DAY, n. A period of twenty-four hours, mostly misspent. This period is divided into two parts, the day proper and the night, or day improper - the former devoted to sins of business, the latter consecrated to the other sort. These two kinds of social activity overlap.

DEAD, adj.

Done with the work of breathing; done
With all the world; the mad race run
Though to the end; the golden goal
Attained and found to be a hole!
~Squatol Johnes


DEBAUCHEE, n. One who has so earnestly pursued pleasure that he has had the misfortune to overtake it.

DEBT, n. An ingenious substitute for the chain and whip of the slave- driver.
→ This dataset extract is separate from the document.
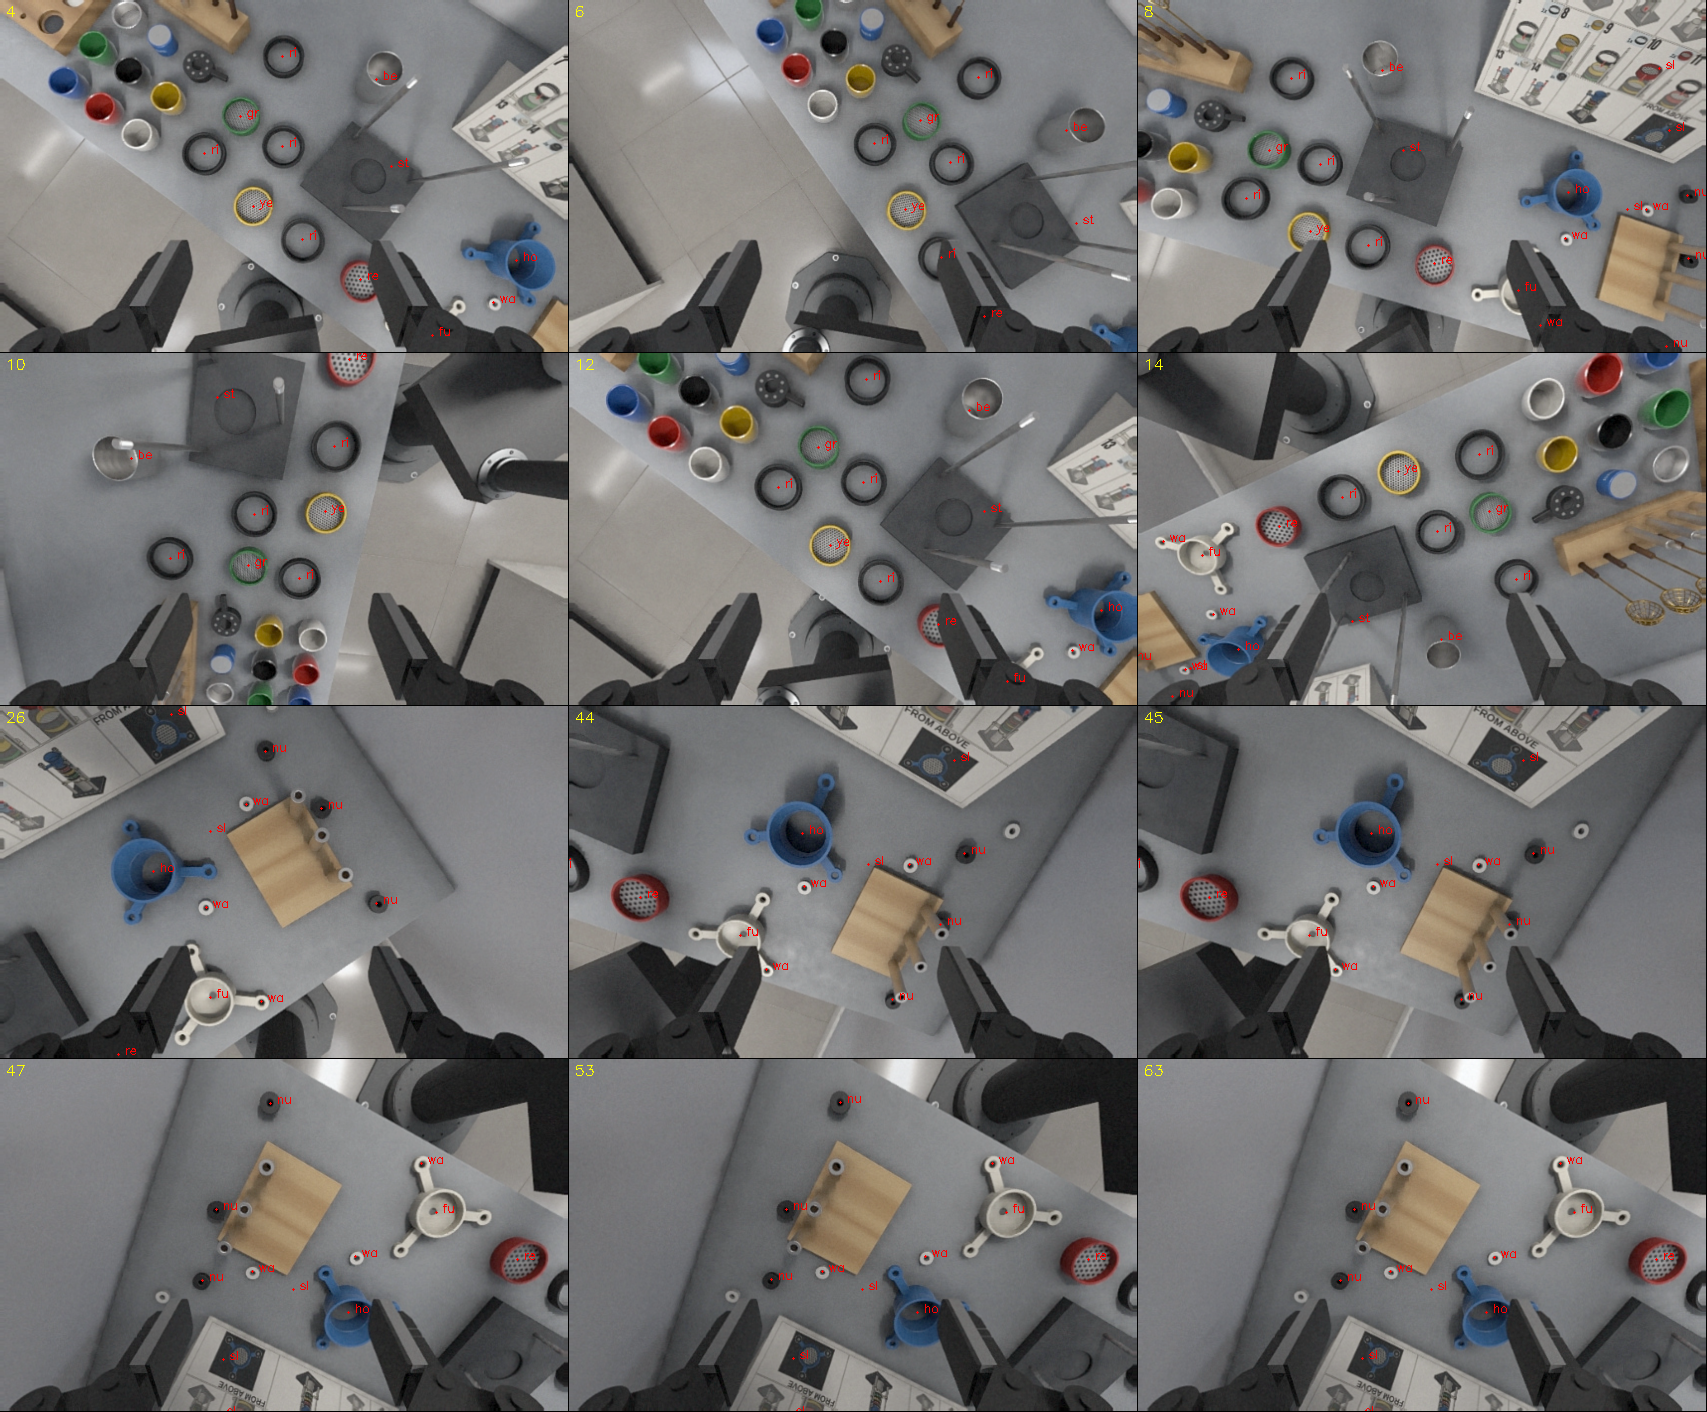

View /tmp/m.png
As, pent in an aquarium, the troutlet
Swims round and round his tank to find an outlet,
Pressing his nose against the glass that holds him,
Nor ever sees the prison that enfolds him;
So the poor debtor, seeing naught around him,
Yet feels the narrow limits that impound him,
Grieves at his debt and studies to evade it,
And finds at last he might as well have paid it.
~Barlow S. Vode


DECALOGUE, n. A series of commandments, ten in number - just enough to permit an intelligent selection for observance, but not enough to embarrass the choice. Following is the revised edition of the Decalogue, calculated for this meridian.
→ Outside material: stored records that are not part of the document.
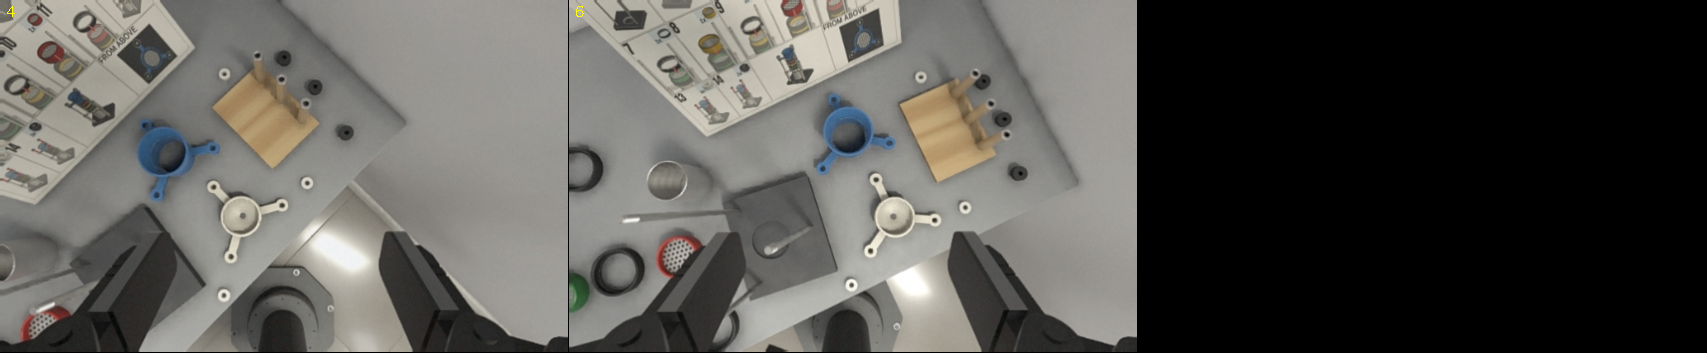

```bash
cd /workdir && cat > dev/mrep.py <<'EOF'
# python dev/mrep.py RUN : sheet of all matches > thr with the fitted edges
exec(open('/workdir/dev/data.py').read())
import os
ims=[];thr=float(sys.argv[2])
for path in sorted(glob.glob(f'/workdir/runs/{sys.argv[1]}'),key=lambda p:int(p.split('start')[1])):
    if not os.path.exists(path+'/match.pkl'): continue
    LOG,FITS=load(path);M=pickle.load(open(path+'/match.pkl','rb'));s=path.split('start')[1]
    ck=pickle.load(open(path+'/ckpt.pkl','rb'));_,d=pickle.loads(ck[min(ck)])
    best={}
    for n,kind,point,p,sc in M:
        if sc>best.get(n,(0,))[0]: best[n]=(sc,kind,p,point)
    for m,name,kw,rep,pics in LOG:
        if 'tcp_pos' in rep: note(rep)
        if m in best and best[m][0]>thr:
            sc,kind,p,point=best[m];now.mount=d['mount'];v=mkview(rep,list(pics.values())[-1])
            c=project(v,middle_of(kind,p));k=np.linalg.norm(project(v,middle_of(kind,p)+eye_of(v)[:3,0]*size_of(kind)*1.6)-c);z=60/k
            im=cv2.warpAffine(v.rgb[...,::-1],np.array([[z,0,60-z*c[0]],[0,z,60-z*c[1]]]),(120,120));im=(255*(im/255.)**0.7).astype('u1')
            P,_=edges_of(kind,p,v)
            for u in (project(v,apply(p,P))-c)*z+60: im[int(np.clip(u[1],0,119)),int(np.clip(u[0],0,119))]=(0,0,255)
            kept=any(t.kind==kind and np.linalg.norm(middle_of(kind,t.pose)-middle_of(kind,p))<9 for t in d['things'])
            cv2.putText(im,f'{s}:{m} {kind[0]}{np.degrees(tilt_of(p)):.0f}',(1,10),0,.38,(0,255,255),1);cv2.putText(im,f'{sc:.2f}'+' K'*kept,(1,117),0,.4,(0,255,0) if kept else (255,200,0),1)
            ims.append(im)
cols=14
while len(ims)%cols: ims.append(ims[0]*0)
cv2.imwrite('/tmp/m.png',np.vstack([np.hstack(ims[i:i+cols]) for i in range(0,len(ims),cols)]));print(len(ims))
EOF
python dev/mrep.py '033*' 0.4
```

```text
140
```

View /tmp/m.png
Thou shalt no God but me adore:
'Twere too expensive to have more.
No images nor idols make
For Robert Ingersoll to break.
Take not God's name in vain; select
A time when it will have effect.
Work not on Sabbath days at all,
But go to see the teams play ball.
Honor thy parents. That creates
For life insurance lower rates.
Kill not, abet not those who kill;
Thou shalt not pay thy butcher's bill.
Kiss not thy neighbor's wife, unless
Thine own thy neighbor doth caress
Don't steal; thou'lt never thus compete
Successfully in business. Cheat.
Bear not false witness - that is low -
But "hear 'tis rumored so and so."
Cover thou naught that thou hast not
By hook or crook, or somehow, got.
~G.J.

DECIDE, v.i. To succumb to the preponderance of one set of influences over another set.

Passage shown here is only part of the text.